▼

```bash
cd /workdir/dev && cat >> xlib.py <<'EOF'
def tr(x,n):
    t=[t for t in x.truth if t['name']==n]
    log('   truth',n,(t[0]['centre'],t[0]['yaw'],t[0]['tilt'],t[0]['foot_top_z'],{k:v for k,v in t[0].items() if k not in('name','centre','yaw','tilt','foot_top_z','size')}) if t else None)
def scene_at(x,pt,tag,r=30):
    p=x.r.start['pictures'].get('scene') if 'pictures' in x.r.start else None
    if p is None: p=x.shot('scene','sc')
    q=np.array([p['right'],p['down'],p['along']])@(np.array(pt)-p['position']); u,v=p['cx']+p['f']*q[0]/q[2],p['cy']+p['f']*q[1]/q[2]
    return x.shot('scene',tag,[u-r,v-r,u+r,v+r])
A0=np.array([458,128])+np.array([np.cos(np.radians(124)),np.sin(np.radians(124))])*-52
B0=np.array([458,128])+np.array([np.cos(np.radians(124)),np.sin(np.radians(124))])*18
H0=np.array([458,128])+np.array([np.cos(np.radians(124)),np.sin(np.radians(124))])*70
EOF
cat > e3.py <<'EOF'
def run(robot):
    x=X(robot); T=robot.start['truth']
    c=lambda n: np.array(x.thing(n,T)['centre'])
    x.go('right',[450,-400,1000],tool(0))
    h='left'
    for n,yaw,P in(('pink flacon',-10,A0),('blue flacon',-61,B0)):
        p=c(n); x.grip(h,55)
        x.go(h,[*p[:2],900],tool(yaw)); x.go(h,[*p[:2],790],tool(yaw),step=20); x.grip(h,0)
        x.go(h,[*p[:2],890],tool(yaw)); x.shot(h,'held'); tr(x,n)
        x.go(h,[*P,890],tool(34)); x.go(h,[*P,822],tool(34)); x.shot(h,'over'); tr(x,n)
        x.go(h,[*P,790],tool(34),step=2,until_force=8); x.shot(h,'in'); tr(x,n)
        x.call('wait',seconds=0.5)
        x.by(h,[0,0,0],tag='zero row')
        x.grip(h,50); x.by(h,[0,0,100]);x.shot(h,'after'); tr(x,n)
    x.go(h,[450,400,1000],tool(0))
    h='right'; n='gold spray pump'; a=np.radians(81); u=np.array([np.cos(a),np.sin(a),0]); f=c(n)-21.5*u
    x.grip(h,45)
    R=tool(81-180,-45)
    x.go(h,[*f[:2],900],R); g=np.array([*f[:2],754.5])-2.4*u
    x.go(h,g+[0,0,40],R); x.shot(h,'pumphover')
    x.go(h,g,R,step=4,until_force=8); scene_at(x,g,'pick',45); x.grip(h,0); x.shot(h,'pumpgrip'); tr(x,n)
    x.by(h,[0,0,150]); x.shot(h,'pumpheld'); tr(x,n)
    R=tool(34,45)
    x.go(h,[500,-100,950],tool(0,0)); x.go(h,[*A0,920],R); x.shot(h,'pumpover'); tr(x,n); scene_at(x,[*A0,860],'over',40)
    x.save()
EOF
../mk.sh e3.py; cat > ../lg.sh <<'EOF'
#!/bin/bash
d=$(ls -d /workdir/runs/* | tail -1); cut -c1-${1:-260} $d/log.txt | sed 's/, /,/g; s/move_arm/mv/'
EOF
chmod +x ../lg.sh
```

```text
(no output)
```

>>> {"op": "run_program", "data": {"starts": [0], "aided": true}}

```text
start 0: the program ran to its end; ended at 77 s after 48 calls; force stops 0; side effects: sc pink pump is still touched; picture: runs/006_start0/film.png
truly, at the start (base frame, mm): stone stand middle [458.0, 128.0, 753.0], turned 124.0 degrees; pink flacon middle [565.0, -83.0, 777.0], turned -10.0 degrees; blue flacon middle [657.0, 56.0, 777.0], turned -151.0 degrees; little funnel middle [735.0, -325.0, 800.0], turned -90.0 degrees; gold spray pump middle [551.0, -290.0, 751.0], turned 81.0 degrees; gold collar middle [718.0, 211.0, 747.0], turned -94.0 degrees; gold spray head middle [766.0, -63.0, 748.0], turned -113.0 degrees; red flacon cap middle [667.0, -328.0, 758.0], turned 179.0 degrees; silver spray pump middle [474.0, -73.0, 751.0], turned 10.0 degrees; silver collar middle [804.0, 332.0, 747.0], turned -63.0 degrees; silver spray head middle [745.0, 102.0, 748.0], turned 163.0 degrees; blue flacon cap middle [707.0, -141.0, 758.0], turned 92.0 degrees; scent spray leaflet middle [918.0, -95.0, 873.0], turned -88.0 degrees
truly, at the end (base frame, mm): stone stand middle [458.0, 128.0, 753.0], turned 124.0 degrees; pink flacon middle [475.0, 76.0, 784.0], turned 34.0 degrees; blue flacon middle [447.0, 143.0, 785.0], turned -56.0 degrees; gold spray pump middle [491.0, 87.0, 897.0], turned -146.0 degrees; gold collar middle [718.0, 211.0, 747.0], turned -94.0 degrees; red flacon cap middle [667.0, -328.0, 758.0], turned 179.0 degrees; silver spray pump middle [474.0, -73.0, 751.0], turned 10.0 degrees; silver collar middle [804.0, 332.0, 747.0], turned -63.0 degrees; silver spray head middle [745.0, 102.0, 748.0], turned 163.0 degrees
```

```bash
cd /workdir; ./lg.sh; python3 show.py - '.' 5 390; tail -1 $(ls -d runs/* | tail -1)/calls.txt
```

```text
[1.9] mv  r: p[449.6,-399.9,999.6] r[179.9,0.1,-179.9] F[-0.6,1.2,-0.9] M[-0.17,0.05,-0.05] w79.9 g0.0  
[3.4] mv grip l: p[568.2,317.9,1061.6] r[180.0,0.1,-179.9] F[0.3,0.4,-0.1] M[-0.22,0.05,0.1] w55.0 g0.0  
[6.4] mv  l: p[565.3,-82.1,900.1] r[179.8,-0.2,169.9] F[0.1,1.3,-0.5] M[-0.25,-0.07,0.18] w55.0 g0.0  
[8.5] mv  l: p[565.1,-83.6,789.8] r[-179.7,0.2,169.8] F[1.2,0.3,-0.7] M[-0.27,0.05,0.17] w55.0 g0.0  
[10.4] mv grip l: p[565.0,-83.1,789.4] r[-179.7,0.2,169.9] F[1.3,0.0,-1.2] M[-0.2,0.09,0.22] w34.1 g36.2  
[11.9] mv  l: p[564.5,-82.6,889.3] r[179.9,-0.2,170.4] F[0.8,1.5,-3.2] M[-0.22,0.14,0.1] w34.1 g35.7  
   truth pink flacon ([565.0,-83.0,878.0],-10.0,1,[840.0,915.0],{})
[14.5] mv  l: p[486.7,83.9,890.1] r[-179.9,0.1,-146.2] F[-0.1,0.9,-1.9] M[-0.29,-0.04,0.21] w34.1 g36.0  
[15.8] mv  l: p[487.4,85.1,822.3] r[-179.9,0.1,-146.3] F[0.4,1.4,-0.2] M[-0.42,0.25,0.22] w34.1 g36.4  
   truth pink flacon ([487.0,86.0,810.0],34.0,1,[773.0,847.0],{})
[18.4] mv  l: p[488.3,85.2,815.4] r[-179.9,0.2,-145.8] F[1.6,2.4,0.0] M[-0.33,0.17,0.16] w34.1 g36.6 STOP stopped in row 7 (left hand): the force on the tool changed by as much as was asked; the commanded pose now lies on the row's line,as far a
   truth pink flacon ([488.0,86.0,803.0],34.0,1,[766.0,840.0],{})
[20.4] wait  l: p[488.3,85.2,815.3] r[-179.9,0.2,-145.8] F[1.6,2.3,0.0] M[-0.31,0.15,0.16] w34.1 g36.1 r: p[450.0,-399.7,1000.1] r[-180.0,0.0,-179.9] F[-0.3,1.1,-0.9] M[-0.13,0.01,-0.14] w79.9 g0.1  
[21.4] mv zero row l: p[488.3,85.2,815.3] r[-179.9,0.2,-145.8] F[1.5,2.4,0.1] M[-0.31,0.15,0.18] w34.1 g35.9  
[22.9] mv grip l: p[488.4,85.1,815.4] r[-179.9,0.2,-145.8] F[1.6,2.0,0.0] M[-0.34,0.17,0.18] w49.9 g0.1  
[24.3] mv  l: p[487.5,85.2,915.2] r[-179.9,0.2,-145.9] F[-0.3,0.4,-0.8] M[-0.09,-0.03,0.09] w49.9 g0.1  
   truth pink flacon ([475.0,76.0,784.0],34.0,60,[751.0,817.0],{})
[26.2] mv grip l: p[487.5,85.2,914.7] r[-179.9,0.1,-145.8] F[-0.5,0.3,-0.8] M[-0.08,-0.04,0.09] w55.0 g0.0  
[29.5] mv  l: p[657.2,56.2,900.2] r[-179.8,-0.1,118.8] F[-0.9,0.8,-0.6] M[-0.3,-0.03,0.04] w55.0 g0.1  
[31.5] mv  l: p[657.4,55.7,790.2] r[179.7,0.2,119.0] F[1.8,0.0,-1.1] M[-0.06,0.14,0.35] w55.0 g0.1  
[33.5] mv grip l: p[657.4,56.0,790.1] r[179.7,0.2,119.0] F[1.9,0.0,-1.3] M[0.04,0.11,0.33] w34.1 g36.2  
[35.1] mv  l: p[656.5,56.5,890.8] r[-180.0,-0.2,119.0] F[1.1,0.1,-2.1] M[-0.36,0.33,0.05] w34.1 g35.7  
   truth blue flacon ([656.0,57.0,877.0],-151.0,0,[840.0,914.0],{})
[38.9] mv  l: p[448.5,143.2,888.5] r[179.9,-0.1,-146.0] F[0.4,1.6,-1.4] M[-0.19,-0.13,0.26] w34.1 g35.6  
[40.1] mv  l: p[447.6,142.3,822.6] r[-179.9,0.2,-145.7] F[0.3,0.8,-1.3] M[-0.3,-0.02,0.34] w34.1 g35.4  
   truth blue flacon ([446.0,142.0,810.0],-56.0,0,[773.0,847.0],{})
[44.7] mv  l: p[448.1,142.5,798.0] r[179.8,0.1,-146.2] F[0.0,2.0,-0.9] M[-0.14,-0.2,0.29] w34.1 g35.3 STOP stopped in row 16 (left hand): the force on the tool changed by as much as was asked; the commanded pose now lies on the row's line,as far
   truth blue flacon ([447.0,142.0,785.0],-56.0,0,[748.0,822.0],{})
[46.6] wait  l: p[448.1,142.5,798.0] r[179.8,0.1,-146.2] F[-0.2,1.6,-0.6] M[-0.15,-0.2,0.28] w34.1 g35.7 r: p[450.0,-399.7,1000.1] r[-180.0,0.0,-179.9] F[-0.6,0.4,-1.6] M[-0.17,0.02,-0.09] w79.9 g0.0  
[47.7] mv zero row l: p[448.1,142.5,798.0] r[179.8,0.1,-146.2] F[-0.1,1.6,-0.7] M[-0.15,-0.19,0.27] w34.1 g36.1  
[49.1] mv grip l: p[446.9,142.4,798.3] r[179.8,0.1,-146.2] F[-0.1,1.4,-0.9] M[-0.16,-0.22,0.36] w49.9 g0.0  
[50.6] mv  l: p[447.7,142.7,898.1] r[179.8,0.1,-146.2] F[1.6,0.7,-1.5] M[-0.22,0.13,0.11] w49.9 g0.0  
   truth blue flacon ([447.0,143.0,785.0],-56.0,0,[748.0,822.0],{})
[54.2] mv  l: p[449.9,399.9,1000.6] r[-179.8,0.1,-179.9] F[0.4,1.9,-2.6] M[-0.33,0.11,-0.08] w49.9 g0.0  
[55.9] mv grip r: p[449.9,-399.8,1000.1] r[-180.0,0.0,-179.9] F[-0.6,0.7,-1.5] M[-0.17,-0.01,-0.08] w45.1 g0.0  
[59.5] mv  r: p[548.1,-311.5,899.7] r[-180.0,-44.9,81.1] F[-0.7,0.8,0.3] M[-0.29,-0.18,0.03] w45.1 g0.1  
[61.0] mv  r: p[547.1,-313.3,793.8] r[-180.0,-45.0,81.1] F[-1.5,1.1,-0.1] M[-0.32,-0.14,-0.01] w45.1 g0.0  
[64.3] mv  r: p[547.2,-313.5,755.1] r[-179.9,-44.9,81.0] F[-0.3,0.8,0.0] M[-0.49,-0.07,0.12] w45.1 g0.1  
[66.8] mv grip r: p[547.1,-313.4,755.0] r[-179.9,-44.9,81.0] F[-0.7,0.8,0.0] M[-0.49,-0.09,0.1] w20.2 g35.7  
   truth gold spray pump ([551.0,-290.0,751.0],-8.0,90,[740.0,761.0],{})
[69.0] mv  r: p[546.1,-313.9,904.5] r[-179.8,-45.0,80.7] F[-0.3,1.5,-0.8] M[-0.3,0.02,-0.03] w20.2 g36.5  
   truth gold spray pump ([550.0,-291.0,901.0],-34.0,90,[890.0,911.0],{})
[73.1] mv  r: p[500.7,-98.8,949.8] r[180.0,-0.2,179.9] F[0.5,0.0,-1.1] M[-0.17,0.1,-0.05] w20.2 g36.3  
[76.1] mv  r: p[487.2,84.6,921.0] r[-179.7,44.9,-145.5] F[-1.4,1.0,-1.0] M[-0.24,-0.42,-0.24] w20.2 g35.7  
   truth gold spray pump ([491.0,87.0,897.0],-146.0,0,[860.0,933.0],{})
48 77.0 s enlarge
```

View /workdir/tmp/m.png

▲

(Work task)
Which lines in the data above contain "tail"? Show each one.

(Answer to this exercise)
d=$(ls -d /workdir/runs/* | tail -1); cut -c1-${1:-260} $d/log.txt | sed 's/, /,/g; s/move_arm/mv/'
cd /workdir; ./lg.sh; python3 show.py - '.' 5 390; tail -1 $(ls -d runs/* | tail -1)/calls.txt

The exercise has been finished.